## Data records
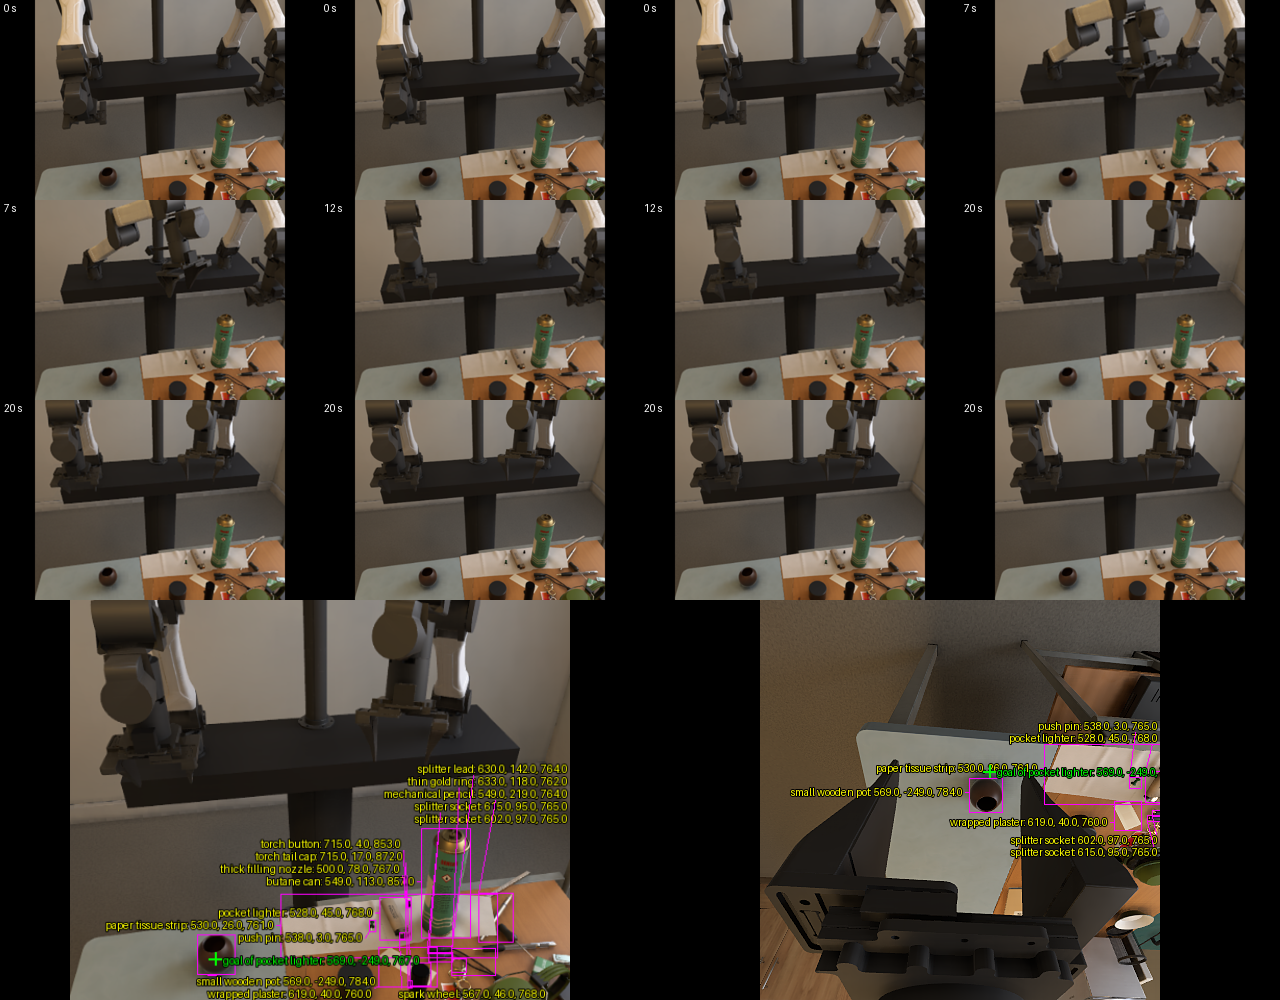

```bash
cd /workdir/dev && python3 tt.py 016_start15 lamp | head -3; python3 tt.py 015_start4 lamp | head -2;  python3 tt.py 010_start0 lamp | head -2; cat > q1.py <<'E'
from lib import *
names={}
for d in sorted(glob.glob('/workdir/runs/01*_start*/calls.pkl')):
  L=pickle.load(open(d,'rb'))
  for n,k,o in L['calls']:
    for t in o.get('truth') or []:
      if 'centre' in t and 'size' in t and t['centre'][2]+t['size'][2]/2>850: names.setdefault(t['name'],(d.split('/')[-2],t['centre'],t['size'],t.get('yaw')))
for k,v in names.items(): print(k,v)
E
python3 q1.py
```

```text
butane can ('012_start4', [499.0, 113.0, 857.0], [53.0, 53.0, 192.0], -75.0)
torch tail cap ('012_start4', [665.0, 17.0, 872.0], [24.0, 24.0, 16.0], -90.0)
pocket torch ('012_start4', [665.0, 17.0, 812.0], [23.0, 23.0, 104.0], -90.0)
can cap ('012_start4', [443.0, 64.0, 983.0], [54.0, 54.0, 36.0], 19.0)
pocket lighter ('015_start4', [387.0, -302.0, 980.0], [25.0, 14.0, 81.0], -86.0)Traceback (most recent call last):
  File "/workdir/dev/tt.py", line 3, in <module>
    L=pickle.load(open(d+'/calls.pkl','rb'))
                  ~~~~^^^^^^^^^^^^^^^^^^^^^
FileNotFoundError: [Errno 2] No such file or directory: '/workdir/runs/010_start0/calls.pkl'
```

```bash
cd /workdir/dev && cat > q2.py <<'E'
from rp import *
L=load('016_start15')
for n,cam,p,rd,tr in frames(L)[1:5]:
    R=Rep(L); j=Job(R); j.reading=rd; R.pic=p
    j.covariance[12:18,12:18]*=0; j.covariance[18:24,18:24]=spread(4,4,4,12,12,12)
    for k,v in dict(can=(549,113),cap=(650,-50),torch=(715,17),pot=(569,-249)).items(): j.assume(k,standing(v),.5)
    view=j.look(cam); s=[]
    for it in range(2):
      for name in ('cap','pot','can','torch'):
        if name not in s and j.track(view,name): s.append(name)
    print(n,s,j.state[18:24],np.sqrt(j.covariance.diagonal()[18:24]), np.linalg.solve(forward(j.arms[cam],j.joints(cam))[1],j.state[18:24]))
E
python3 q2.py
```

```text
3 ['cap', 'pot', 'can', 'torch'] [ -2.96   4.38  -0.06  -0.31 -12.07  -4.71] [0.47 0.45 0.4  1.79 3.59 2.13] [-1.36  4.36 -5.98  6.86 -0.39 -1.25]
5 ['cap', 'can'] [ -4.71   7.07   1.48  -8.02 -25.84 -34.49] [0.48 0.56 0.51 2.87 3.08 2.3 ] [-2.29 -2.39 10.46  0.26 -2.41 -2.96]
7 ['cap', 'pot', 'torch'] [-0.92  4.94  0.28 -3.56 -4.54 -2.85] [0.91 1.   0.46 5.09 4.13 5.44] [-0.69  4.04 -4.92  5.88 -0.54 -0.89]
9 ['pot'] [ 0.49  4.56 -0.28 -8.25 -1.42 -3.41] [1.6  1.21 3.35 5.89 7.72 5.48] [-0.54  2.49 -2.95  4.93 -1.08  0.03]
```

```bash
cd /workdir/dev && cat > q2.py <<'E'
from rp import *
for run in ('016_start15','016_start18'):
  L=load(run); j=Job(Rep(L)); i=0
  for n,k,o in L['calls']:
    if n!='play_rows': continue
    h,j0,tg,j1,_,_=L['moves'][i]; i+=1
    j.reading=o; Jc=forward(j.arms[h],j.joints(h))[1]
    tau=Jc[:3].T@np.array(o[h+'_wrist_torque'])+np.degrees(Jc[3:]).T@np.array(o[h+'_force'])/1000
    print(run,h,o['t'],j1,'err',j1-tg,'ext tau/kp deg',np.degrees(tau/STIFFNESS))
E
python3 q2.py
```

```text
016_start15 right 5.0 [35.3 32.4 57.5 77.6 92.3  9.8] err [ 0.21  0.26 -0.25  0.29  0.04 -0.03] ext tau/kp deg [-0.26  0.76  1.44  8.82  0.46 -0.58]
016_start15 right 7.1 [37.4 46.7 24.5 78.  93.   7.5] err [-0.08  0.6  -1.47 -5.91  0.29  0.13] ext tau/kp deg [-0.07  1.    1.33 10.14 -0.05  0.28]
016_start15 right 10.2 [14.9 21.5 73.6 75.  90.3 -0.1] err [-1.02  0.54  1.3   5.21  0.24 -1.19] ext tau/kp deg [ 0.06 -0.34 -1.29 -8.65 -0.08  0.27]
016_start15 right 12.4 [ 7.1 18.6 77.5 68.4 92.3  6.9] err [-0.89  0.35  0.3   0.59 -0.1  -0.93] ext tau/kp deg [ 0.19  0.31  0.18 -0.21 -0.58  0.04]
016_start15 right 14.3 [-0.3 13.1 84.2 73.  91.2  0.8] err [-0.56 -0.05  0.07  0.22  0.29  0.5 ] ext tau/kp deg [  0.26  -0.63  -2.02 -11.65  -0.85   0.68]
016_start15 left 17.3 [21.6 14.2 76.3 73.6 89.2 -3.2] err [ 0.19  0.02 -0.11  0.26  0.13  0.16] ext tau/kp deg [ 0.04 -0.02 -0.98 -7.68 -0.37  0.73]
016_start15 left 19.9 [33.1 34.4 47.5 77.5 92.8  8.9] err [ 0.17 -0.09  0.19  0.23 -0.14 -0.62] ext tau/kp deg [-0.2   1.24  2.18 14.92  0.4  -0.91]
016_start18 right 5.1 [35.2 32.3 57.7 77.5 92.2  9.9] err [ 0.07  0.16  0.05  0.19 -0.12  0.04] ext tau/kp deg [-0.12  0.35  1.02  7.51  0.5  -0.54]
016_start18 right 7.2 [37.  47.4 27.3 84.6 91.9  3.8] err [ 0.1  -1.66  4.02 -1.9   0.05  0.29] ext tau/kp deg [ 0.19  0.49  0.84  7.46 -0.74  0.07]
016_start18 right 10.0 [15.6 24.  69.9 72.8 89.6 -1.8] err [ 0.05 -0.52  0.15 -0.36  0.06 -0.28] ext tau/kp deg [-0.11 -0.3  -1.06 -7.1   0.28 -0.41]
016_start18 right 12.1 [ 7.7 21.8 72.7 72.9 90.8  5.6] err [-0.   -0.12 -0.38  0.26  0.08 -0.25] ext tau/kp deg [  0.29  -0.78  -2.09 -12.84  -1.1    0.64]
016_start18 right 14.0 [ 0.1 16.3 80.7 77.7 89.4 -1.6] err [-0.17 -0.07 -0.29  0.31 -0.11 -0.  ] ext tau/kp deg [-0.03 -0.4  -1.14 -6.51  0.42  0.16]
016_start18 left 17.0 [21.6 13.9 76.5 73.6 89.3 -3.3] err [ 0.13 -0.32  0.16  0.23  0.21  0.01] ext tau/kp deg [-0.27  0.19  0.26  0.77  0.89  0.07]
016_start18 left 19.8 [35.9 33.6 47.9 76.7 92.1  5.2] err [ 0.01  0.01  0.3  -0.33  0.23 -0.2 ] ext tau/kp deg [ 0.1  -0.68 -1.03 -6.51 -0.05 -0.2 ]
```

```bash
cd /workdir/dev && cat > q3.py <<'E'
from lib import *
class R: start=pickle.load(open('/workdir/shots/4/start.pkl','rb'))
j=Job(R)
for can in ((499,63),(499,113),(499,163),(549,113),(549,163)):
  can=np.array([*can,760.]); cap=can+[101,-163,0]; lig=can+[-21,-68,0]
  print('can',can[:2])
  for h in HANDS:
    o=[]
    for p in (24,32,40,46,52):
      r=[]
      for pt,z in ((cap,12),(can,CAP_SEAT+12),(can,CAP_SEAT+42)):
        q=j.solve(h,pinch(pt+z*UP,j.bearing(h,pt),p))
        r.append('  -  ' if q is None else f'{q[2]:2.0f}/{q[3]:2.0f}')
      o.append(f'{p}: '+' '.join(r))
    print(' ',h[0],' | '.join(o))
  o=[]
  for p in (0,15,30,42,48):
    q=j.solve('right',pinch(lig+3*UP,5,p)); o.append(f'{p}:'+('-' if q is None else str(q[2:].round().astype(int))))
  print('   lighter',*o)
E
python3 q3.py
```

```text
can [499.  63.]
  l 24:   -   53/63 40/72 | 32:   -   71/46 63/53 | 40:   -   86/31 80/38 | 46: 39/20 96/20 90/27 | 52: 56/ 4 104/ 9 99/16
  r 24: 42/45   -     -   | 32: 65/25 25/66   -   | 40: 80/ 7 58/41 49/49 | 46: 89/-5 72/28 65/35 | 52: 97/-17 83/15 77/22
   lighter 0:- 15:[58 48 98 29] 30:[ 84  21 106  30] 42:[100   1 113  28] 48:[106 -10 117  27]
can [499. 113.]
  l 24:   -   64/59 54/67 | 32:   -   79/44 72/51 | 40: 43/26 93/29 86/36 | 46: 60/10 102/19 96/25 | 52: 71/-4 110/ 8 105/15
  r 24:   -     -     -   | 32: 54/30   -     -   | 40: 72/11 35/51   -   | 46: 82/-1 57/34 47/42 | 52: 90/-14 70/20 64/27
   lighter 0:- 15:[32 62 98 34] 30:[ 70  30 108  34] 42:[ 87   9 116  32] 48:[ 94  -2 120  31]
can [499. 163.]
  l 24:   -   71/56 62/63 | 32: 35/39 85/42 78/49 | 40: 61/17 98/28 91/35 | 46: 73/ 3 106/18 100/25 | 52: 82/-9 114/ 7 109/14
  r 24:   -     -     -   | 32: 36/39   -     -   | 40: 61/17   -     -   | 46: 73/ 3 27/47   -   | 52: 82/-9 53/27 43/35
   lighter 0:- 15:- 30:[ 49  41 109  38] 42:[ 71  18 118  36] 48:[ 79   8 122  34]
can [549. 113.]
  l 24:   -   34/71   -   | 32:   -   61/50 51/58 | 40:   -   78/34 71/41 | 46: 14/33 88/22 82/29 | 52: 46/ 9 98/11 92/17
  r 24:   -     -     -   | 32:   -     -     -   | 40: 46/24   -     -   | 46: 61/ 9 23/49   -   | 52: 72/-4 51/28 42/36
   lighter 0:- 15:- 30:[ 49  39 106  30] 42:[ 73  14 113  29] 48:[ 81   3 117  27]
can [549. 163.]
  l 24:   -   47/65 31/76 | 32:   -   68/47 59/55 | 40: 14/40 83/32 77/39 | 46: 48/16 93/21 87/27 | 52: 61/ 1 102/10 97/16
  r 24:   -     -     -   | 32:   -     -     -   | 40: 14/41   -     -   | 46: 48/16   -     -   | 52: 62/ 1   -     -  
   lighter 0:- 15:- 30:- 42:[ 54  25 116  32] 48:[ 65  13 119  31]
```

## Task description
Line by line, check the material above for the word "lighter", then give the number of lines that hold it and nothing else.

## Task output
7